Quindi lei sostiene che chi governa dovrebbe fare di più per indirizzare la ricerca e gli investimenti delle imprese? E quale direzione dovrebbe essere suggerita?
«Sì perché non sempre è chiaro il rapporto tra le linee di indirizzo politico e le attività di ricerca poi effettivamente svolte. Non vorrei esser tacciato di dirigismo, ma forse la logica un po’ liberista di lasciare andare la ricerca dove vogliono i professori e le imprese, andrebbe integrata verso una riflessione più cogente sull’interesse collettivo.

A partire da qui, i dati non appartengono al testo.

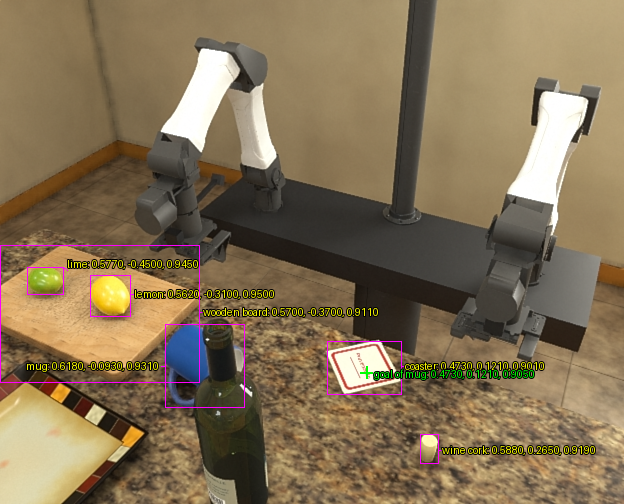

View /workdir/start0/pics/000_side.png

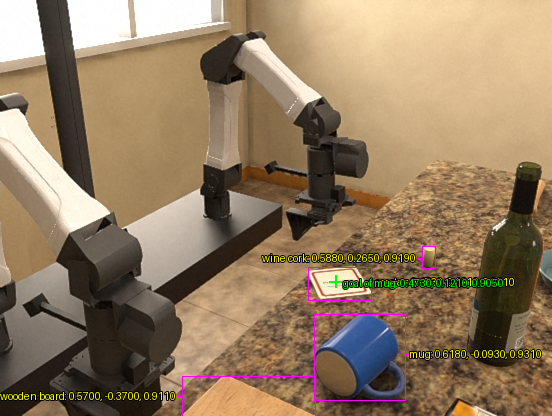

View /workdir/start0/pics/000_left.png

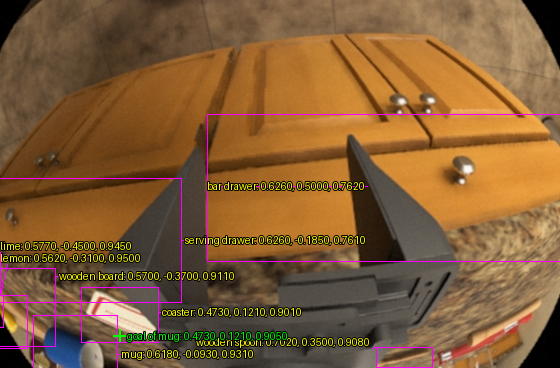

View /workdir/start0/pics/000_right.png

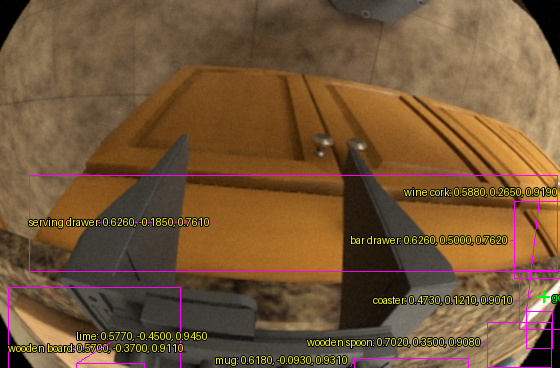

Le università spesso sono anche giustamente gelose della loro autonomia, ma il richiamo a una maggiore responsabilità sociale e anche ambientale non è secondo me fuori luogo».

Una riconversione ecologica dell’economia, presuppone anche una riconversione ecologica della ricerca. Se qualcosa si è fatto in termini di efficienza e risparmio energetico, perché nulla si fa per risparmiare materia?
«Bell’argomento, credo che questo sia uno dei temi sui quali ci giochiamo un pezzo di competitività. Ma detto questo non sono in grado di darle una valutazione sui risultati raggiunti in questo senso».

Veniamo alla Toscana. Gli ultimi dati disponibili relativi al 2004 indicano che la Toscana ha investito in ricerca e sviluppo poco più di un milione di euro con un incidenza sul pil regionale dell’1,1% (gli obiettivi di Lisbona indicano il 3% di cui due terzi a carico delle imprese, la media italiana ). Più della metà degli investimenti arrivano dal mondo accademico, a fronte di un 30% dai privati e di un 16% degli enti pubblici. Il che significa, come ha fatto notare l’assessore regionale Ambrogio Brenna, che in realtà il contributo pubblico sostiene il 70% della risorse mirate alla ricerca e sviluppo.
«Questo dato va letto intanto come una conferma positiva dell’impegno della politica a favore della ricerca. Poi c’è giustamente da considerare che nella nostra regione scontiamo la dimensione delle aziende che rende insormontabile la difficoltà di far fare ricerca alle Pmi. E’ pur vero infine che queste cifre, e Brenna ha fatto bene a ricordarlo, hanno comunque una capacità di incidere in maniera marginale, sono assolutamente un’inezia rispetto a quelle che può investire una grande multinazionale (l’esempio che fa Brenna è che la Regione in 7 anni ha avuto a disposizione il 50% di quello che Novartis investe su una sola molecola senza avere la certezza del buon fine della ricerca, ndr)».

Industria 2015 punta a coordinare le strategie regionali in fatto di ricerca e sviluppo. Che ne pensa?
«Dissento da questa che in alcuni casi appare proprio come una voglia di centralizzazione. Una cosa è il coordinamento, altra cosa è pensare che la sfida sia quella di concentrare fisicamente le attività di ricerca e sviluppo in pochi centri di eccellenza. La sfida vera al contrario è risvegliare i potenziali di innovazione nelle molte periferie ed è questo il messaggio che arriva anche da Ue».